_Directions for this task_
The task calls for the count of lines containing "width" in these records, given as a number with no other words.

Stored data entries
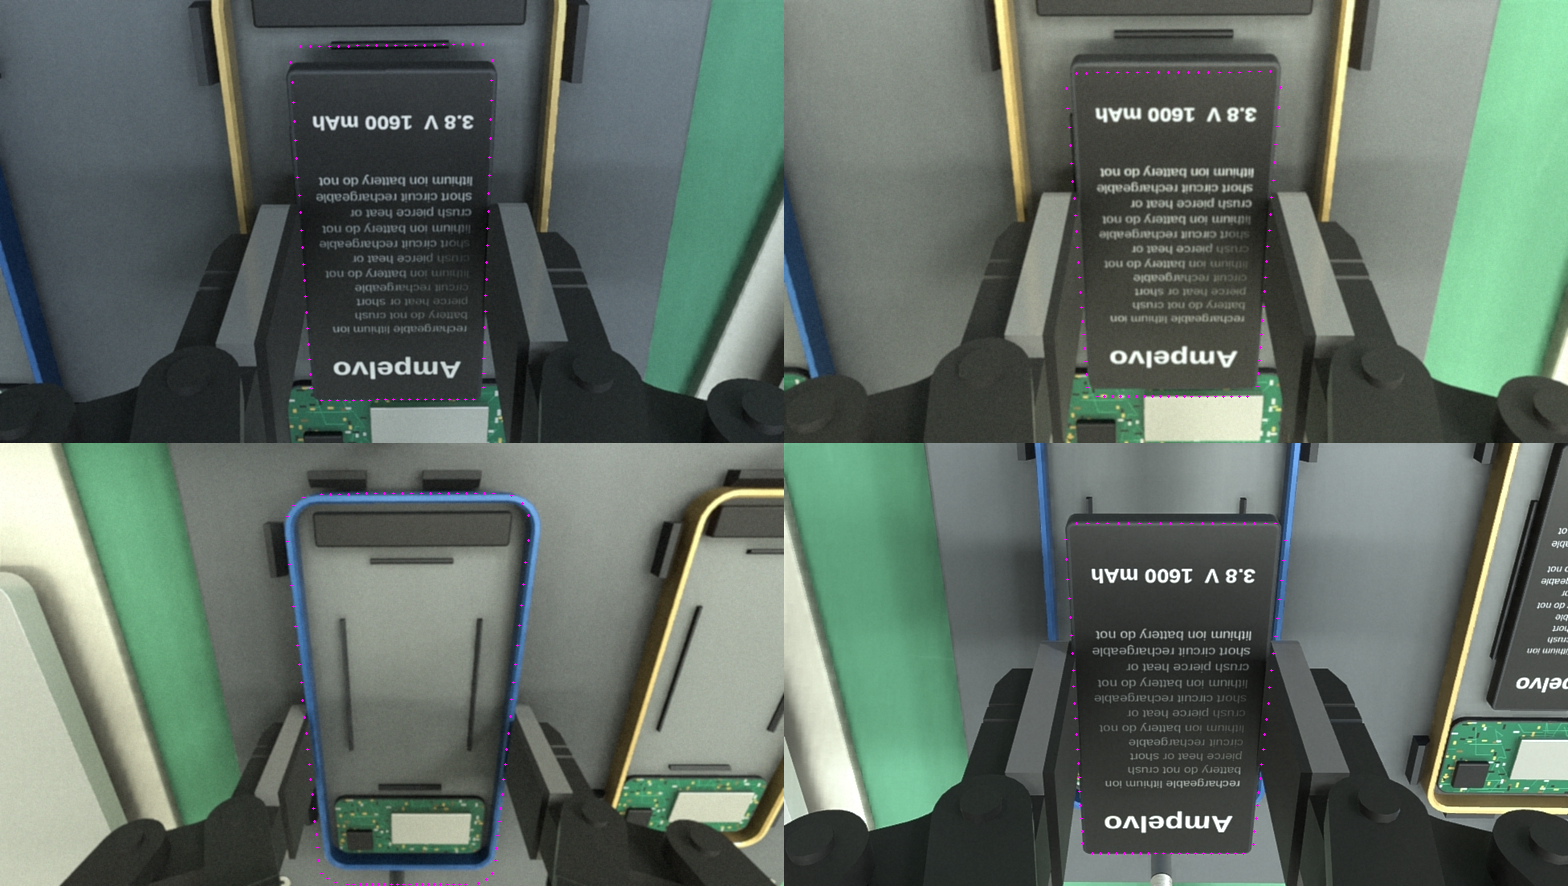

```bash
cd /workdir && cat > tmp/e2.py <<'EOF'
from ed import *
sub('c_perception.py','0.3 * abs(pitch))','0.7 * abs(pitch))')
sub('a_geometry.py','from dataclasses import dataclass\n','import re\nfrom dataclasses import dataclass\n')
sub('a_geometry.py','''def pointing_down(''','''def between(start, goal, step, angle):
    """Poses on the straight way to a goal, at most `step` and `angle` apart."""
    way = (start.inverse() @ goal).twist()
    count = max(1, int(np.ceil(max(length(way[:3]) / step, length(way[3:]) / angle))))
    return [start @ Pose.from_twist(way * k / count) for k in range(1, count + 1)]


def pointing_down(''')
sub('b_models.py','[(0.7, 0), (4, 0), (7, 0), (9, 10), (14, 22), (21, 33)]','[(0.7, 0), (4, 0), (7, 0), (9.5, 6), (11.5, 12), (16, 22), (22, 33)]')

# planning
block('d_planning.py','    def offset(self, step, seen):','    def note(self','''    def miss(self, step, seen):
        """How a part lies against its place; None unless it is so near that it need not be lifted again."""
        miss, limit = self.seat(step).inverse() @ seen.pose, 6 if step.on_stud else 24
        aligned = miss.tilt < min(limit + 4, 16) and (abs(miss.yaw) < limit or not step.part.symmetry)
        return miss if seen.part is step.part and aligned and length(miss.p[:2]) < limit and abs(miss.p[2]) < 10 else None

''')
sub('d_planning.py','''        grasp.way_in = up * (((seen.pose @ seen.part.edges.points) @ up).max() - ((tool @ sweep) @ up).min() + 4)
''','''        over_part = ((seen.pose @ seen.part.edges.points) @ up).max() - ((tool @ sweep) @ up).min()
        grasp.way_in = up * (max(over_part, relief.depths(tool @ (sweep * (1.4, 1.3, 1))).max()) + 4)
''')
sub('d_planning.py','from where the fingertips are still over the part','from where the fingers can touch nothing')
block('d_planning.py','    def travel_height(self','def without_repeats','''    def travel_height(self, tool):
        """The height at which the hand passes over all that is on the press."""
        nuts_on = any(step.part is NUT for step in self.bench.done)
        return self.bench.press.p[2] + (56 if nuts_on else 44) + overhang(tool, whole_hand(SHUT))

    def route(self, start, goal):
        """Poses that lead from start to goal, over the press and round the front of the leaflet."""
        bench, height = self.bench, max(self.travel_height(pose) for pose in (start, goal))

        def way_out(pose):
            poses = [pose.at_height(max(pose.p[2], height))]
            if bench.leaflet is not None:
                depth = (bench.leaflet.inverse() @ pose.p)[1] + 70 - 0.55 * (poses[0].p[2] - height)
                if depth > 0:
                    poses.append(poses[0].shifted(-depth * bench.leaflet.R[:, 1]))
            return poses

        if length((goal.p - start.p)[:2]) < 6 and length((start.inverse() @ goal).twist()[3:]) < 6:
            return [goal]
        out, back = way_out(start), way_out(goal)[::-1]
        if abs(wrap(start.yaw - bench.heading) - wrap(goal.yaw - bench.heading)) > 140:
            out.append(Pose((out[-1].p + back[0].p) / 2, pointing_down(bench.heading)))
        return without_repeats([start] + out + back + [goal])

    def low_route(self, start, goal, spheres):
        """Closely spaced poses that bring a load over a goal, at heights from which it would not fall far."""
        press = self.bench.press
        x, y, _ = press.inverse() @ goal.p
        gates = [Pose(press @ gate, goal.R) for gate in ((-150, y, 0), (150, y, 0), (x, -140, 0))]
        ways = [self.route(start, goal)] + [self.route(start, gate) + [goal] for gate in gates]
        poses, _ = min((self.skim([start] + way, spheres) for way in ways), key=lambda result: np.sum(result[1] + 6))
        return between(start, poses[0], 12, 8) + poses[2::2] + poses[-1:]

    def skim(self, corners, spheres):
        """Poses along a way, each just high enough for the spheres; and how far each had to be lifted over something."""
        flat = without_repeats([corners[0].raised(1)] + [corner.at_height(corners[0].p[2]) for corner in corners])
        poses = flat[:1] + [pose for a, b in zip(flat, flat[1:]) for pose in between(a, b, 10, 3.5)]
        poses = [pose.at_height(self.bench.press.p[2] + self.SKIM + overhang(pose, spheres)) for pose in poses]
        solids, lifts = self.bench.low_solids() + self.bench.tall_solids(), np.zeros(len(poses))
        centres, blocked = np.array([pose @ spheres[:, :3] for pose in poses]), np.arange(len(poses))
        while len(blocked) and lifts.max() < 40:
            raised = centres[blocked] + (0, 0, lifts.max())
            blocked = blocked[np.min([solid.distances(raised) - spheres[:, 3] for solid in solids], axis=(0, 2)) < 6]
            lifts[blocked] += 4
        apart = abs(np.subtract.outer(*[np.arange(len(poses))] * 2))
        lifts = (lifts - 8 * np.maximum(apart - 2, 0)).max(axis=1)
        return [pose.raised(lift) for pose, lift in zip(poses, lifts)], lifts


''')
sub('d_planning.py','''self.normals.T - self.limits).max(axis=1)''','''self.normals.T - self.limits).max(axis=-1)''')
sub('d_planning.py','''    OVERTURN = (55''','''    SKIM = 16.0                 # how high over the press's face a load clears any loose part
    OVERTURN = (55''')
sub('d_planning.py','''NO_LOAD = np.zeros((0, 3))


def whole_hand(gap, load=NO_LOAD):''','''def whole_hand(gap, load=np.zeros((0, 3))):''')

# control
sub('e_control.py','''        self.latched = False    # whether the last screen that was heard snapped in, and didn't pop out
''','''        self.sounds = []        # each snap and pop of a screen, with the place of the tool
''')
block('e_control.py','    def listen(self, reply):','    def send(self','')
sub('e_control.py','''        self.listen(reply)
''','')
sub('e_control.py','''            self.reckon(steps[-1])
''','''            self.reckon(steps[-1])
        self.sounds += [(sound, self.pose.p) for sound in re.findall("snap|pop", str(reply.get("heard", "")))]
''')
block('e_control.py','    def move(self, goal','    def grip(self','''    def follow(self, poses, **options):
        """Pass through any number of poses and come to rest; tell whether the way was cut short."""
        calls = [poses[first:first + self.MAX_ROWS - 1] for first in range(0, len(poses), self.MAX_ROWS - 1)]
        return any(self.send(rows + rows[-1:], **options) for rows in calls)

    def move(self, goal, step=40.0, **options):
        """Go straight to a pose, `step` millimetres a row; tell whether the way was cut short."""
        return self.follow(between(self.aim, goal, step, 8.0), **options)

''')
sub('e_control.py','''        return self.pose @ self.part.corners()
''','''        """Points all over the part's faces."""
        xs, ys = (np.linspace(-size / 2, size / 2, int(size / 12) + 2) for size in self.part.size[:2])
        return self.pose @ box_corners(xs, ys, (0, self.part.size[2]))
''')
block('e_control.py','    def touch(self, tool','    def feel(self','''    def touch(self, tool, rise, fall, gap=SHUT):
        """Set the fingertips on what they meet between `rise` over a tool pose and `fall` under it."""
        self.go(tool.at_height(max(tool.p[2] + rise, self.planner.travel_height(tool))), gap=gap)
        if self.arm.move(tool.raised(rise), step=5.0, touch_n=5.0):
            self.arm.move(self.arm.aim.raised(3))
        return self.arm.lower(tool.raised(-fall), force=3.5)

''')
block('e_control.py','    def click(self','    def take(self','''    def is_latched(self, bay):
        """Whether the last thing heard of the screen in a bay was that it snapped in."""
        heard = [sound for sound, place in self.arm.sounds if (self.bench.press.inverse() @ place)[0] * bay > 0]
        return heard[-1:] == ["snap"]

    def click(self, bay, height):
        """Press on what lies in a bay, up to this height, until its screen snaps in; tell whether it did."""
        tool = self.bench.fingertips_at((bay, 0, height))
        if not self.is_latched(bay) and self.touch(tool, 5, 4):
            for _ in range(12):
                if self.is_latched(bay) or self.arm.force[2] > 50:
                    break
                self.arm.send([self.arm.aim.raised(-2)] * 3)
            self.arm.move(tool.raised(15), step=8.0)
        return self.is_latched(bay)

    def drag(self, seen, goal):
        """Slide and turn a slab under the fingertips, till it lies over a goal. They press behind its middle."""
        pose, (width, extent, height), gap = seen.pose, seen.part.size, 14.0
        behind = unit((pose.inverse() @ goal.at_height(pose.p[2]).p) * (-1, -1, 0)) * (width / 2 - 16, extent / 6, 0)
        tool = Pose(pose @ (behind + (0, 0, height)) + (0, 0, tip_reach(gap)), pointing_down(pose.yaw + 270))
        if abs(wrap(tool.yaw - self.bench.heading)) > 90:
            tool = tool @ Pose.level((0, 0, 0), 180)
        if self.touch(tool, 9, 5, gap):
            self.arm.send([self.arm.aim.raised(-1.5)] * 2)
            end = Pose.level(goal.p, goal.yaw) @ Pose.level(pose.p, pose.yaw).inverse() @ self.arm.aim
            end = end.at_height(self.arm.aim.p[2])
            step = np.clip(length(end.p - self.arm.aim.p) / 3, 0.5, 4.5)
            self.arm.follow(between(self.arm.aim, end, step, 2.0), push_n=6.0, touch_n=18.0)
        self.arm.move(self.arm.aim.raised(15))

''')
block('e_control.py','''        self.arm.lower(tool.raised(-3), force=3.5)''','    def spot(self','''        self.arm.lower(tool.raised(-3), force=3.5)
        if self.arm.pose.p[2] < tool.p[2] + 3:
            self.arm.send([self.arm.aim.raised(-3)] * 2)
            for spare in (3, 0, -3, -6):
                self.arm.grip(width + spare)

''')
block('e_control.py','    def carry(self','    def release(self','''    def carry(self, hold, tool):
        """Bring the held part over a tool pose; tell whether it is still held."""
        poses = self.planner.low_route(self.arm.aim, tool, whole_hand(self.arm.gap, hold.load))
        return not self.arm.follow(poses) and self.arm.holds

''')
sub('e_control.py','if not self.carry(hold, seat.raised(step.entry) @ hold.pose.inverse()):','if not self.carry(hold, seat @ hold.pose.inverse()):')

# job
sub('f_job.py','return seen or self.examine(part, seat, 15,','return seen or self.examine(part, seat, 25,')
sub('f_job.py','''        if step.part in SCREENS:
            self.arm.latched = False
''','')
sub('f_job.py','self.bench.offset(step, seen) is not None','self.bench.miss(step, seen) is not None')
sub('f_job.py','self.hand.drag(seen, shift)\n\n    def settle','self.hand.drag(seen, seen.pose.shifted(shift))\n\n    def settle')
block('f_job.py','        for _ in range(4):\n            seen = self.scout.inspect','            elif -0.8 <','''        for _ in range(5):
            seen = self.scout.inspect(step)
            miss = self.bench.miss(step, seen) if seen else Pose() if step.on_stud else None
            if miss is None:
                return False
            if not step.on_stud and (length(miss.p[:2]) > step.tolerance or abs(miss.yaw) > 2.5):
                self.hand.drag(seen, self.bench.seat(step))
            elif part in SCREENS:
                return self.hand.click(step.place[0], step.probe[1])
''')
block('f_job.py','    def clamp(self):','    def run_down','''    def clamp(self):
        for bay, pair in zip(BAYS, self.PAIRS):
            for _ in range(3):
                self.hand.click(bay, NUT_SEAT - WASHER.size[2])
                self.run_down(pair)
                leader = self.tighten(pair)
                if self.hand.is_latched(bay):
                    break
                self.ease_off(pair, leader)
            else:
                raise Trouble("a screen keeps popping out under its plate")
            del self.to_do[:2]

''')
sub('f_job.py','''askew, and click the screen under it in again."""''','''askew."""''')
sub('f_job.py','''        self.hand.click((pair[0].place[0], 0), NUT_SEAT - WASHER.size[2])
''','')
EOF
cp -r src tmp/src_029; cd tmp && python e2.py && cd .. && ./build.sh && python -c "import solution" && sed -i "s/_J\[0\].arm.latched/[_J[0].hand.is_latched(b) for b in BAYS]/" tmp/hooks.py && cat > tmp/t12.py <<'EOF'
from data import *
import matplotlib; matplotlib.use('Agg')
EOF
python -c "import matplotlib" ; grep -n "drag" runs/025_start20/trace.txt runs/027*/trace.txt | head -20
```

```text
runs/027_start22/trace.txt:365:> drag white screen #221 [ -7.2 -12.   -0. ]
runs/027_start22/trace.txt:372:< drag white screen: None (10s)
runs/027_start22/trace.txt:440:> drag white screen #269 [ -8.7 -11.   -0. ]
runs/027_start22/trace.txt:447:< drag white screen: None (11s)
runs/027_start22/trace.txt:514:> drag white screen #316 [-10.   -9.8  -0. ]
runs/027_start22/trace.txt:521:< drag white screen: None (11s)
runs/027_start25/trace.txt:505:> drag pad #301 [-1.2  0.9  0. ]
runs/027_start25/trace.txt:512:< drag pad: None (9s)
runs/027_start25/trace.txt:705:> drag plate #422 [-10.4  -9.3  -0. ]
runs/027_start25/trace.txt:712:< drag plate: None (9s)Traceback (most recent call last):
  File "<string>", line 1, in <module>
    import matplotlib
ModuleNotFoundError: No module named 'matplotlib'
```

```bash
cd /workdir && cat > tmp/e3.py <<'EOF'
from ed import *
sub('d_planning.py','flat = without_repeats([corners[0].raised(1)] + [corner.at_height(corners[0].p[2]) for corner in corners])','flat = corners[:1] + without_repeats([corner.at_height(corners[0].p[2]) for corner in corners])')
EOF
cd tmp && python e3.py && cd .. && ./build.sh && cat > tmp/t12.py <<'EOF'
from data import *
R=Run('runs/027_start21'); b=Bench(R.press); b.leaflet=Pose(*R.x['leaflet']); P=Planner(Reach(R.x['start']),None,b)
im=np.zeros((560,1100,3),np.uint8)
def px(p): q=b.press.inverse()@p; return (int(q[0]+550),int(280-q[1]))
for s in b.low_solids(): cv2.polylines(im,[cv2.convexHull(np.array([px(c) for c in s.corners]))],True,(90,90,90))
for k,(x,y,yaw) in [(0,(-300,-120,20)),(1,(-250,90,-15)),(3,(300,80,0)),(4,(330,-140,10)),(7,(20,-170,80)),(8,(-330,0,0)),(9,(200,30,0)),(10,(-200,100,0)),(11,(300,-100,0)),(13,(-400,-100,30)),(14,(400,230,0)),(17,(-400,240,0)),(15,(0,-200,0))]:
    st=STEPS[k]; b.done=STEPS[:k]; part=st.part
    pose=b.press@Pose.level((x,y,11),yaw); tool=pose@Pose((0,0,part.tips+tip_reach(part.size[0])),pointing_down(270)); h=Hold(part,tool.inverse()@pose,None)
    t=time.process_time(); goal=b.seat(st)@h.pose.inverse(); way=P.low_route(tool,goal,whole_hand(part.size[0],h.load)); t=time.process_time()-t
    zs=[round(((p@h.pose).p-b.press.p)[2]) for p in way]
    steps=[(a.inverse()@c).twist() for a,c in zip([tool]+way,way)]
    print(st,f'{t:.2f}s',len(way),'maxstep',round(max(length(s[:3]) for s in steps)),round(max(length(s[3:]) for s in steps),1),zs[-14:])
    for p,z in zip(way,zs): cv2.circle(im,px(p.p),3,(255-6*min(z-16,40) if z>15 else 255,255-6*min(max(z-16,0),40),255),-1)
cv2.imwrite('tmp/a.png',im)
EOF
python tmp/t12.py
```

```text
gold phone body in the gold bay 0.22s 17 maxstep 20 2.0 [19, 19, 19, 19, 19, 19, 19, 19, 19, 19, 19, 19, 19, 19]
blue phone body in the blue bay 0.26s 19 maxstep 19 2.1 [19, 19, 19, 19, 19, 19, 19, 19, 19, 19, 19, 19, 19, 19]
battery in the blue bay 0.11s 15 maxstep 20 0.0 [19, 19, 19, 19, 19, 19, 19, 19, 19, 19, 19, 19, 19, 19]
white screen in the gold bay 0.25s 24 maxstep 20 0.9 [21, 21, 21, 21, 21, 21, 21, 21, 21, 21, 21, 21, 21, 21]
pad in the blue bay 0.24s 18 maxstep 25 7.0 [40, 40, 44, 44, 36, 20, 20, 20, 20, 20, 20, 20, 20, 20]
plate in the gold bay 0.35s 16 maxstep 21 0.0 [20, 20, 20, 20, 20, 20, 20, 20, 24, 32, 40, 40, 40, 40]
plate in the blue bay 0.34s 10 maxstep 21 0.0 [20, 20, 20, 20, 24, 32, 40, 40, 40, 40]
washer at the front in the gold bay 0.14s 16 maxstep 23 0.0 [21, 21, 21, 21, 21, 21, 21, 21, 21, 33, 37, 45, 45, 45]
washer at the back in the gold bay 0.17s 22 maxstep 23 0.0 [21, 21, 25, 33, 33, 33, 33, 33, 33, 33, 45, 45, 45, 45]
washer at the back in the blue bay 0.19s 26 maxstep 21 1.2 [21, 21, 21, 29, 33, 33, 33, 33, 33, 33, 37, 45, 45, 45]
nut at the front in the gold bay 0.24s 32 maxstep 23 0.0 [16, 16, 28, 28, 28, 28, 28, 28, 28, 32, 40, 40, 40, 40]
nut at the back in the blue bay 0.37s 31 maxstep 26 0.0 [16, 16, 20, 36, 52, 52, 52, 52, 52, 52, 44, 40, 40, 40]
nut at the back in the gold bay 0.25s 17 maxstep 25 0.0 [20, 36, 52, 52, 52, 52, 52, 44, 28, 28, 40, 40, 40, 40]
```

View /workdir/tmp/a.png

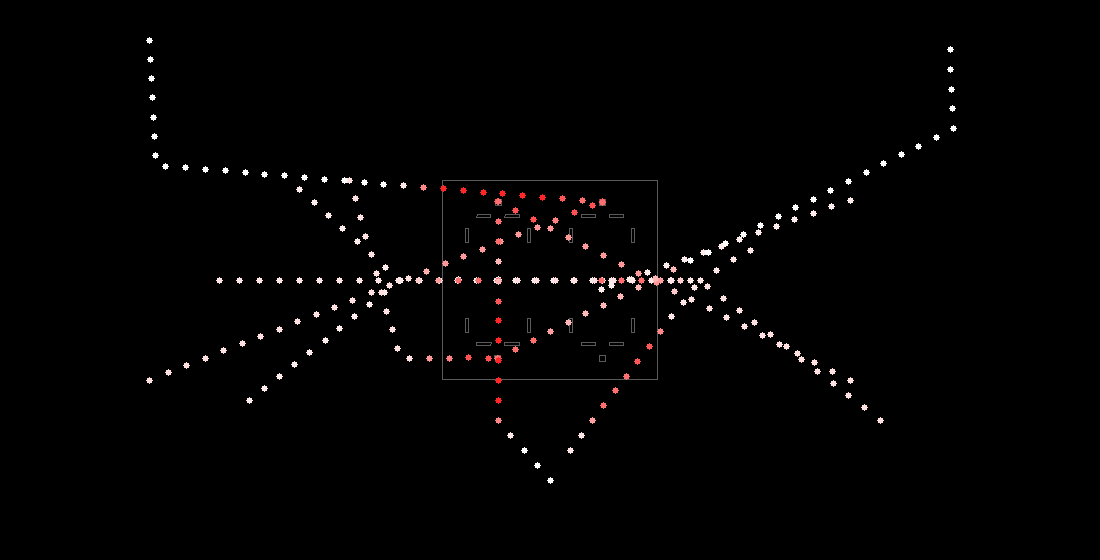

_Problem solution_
3